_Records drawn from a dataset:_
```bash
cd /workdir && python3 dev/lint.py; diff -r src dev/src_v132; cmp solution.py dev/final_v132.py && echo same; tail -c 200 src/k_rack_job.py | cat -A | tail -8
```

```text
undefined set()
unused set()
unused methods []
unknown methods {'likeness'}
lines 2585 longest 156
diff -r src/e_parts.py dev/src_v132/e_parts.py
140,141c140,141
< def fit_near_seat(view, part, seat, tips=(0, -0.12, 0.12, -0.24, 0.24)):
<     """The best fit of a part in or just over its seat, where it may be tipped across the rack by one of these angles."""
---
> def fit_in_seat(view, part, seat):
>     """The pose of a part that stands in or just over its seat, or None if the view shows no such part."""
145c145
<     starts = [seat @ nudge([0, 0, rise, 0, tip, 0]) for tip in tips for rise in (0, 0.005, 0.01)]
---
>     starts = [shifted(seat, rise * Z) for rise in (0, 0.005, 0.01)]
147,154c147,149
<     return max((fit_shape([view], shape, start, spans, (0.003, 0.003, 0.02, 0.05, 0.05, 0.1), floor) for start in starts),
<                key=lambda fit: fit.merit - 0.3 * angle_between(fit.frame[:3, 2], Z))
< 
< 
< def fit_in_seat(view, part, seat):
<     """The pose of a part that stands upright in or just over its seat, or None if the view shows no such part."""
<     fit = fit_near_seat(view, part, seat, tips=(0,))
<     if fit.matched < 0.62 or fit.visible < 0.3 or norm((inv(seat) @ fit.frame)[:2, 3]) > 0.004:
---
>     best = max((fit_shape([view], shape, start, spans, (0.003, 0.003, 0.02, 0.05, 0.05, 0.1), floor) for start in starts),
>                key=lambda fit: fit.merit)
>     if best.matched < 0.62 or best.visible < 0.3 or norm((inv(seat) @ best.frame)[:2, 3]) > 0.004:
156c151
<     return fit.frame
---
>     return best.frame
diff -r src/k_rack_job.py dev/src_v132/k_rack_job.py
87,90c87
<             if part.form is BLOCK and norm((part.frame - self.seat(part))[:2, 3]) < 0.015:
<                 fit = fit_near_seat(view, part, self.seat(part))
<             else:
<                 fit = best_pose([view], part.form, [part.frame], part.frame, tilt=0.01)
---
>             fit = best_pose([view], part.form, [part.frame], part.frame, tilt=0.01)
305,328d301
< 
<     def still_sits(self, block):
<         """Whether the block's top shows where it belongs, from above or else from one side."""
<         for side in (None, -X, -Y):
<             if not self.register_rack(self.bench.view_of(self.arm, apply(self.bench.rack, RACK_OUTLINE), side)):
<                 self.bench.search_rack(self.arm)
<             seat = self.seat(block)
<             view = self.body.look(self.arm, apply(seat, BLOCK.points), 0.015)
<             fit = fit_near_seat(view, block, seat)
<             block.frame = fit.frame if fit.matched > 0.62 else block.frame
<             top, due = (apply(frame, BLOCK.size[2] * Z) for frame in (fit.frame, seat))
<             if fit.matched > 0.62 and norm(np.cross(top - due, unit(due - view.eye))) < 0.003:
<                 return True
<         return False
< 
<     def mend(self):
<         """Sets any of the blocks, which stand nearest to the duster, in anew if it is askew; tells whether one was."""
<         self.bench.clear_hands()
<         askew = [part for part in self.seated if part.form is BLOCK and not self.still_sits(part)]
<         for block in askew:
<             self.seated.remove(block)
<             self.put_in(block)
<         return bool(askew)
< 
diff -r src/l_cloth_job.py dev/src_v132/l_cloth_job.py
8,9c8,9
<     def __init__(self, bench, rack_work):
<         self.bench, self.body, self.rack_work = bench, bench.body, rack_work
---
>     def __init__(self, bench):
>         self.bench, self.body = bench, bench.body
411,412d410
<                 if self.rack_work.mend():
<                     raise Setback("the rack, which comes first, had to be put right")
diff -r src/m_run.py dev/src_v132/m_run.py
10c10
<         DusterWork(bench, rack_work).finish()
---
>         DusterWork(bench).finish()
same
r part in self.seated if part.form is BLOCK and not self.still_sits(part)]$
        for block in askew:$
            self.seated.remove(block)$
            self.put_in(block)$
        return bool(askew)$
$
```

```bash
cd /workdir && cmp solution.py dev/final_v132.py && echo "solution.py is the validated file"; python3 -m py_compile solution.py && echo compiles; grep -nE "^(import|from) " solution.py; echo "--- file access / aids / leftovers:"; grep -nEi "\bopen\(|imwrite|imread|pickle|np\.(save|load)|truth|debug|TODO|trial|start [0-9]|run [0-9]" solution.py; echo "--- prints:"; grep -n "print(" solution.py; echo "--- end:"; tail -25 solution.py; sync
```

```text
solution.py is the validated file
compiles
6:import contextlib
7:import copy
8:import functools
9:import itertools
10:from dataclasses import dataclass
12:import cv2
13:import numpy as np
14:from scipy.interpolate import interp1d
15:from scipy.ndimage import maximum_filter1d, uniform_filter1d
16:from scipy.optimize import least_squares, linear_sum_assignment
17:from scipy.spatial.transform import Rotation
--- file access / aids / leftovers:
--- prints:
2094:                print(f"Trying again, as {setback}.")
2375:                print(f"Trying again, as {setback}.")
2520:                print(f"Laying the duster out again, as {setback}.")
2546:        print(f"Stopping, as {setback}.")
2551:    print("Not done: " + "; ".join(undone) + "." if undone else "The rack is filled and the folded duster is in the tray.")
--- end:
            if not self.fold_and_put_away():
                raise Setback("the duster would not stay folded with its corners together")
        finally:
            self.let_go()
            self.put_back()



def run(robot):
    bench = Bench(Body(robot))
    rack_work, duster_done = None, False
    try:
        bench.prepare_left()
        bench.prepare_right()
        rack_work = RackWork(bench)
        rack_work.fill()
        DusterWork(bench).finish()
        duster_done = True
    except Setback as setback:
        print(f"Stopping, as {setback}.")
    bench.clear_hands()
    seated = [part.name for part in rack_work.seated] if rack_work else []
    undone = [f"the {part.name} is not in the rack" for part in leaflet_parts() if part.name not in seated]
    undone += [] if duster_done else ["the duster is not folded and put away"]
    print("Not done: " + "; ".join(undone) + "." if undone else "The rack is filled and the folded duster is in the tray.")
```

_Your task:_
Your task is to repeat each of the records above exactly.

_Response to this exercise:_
```bash
cd /workdir && python3 dev/lint.py; diff -r src dev/src_v132; cmp solution.py dev/final_v132.py && echo same; tail -c 200 src/k_rack_job.py | cat -A | tail -8
```

```text
undefined set()
unused set()
unused methods []
unknown methods {'likeness'}
lines 2585 longest 156
diff -r src/e_parts.py dev/src_v132/e_parts.py
140,141c140,141
< def fit_near_seat(view, part, seat, tips=(0, -0.12, 0.12, -0.24, 0.24)):
<     """The best fit of a part in or just over its seat, where it may be tipped across the rack by one of these angles."""
---
> def fit_in_seat(view, part, seat):
>     """The pose of a part that stands in or just over its seat, or None if the view shows no such part."""
145c145
<     starts = [seat @ nudge([0, 0, rise, 0, tip, 0]) for tip in tips for rise in (0, 0.005, 0.01)]
---
>     starts = [shifted(seat, rise * Z) for rise in (0, 0.005, 0.01)]
147,154c147,149
<     return max((fit_shape([view], shape, start, spans, (0.003, 0.003, 0.02, 0.05, 0.05, 0.1), floor) for start in starts),
<                key=lambda fit: fit.merit - 0.3 * angle_between(fit.frame[:3, 2], Z))
< 
< 
< def fit_in_seat(view, part, seat):
<     """The pose of a part that stands upright in or just over its seat, or None if the view shows no such part."""
<     fit = fit_near_seat(view, part, seat, tips=(0,))
<     if fit.matched < 0.62 or fit.visible < 0.3 or norm((inv(seat) @ fit.frame)[:2, 3]) > 0.004:
---
>     best = max((fit_shape([view], shape, start, spans, (0.003, 0.003, 0.02, 0.05, 0.05, 0.1), floor) for start in starts),
>                key=lambda fit: fit.merit)
>     if best.matched < 0.62 or best.visible < 0.3 or norm((inv(seat) @ best.frame)[:2, 3]) > 0.004:
156c151
<     return fit.frame
---
>     return best.frame
diff -r src/k_rack_job.py dev/src_v132/k_rack_job.py
87,90c87
<             if part.form is BLOCK and norm((part.frame - self.seat(part))[:2, 3]) < 0.015:
<                 fit = fit_near_seat(view, part, self.seat(part))
<             else:
<                 fit = best_pose([view], part.form, [part.frame], part.frame, tilt=0.01)
---
>             fit = best_pose([view], part.form, [part.frame], part.frame, tilt=0.01)
305,328d301
< 
<     def still_sits(self, block):
<         """Whether the block's top shows where it belongs, from above or else from one side."""
<         for side in (None, -X, -Y):
<             if not self.register_rack(self.bench.view_of(self.arm, apply(self.bench.rack, RACK_OUTLINE), side)):
<                 self.bench.search_rack(self.arm)
<             seat = self.seat(block)
<             view = self.body.look(self.arm, apply(seat, BLOCK.points), 0.015)
<             fit = fit_near_seat(view, block, seat)
<             block.frame = fit.frame if fit.matched > 0.62 else block.frame
<             top, due = (apply(frame, BLOCK.size[2] * Z) for frame in (fit.frame, seat))
<             if fit.matched > 0.62 and norm(np.cross(top - due, unit(due - view.eye))) < 0.003:
<                 return True
<         return False
< 
<     def mend(self):
<         """Sets any of the blocks, which stand nearest to the duster, in anew if it is askew; tells whether one was."""
<         self.bench.clear_hands()
<         askew = [part for part in self.seated if part.form is BLOCK and not self.still_sits(part)]
<         for block in askew:
<             self.seated.remove(block)
<             self.put_in(block)
<         return bool(askew)
< 
diff -r src/l_cloth_job.py dev/src_v132/l_cloth_job.py
8,9c8,9
<     def __init__(self, bench, rack_work):
<         self.bench, self.body, self.rack_work = bench, bench.body, rack_work
---
>     def __init__(self, bench):
>         self.bench, self.body = bench, bench.body
411,412d410
<                 if self.rack_work.mend():
<                     raise Setback("the rack, which comes first, had to be put right")
diff -r src/m_run.py dev/src_v132/m_run.py
10c10
<         DusterWork(bench, rack_work).finish()
---
>         DusterWork(bench).finish()
same
r part in self.seated if part.form is BLOCK and not self.still_sits(part)]$
        for block in askew:$
            self.seated.remove(block)$
            self.put_in(block)$
        return bool(askew)$
$
```

```bash
cd /workdir && cmp solution.py dev/final_v132.py && echo "solution.py is the validated file"; python3 -m py_compile solution.py && echo compiles; grep -nE "^(import|from) " solution.py; echo "--- file access / aids / leftovers:"; grep -nEi "\bopen\(|imwrite|imread|pickle|np\.(save|load)|truth|debug|TODO|trial|start [0-9]|run [0-9]" solution.py; echo "--- prints:"; grep -n "print(" solution.py; echo "--- end:"; tail -25 solution.py; sync
```

```text
solution.py is the validated file
compiles
6:import contextlib
7:import copy
8:import functools
9:import itertools
10:from dataclasses import dataclass
12:import cv2
13:import numpy as np
14:from scipy.interpolate import interp1d
15:from scipy.ndimage import maximum_filter1d, uniform_filter1d
16:from scipy.optimize import least_squares, linear_sum_assignment
17:from scipy.spatial.transform import Rotation
--- file access / aids / leftovers:
--- prints:
2094:                print(f"Trying again, as {setback}.")
2375:                print(f"Trying again, as {setback}.")
2520:                print(f"Laying the duster out again, as {setback}.")
2546:        print(f"Stopping, as {setback}.")
2551:    print("Not done: " + "; ".join(undone) + "." if undone else "The rack is filled and the folded duster is in the tray.")
--- end:
            if not self.fold_and_put_away():
                raise Setback("the duster would not stay folded with its corners together")
        finally:
            self.let_go()
            self.put_back()



def run(robot):
    bench = Bench(Body(robot))
    rack_work, duster_done = None, False
    try:
        bench.prepare_left()
        bench.prepare_right()
        rack_work = RackWork(bench)
        rack_work.fill()
        DusterWork(bench).finish()
        duster_done = True
    except Setback as setback:
        print(f"Stopping, as {setback}.")
    bench.clear_hands()
    seated = [part.name for part in rack_work.seated] if rack_work else []
    undone = [f"the {part.name} is not in the rack" for part in leaflet_parts() if part.name not in seated]
    undone += [] if duster_done else ["the duster is not folded and put away"]
    print("Not done: " + "; ".join(undone) + "." if undone else "The rack is filled and the folded duster is in the tray.")
```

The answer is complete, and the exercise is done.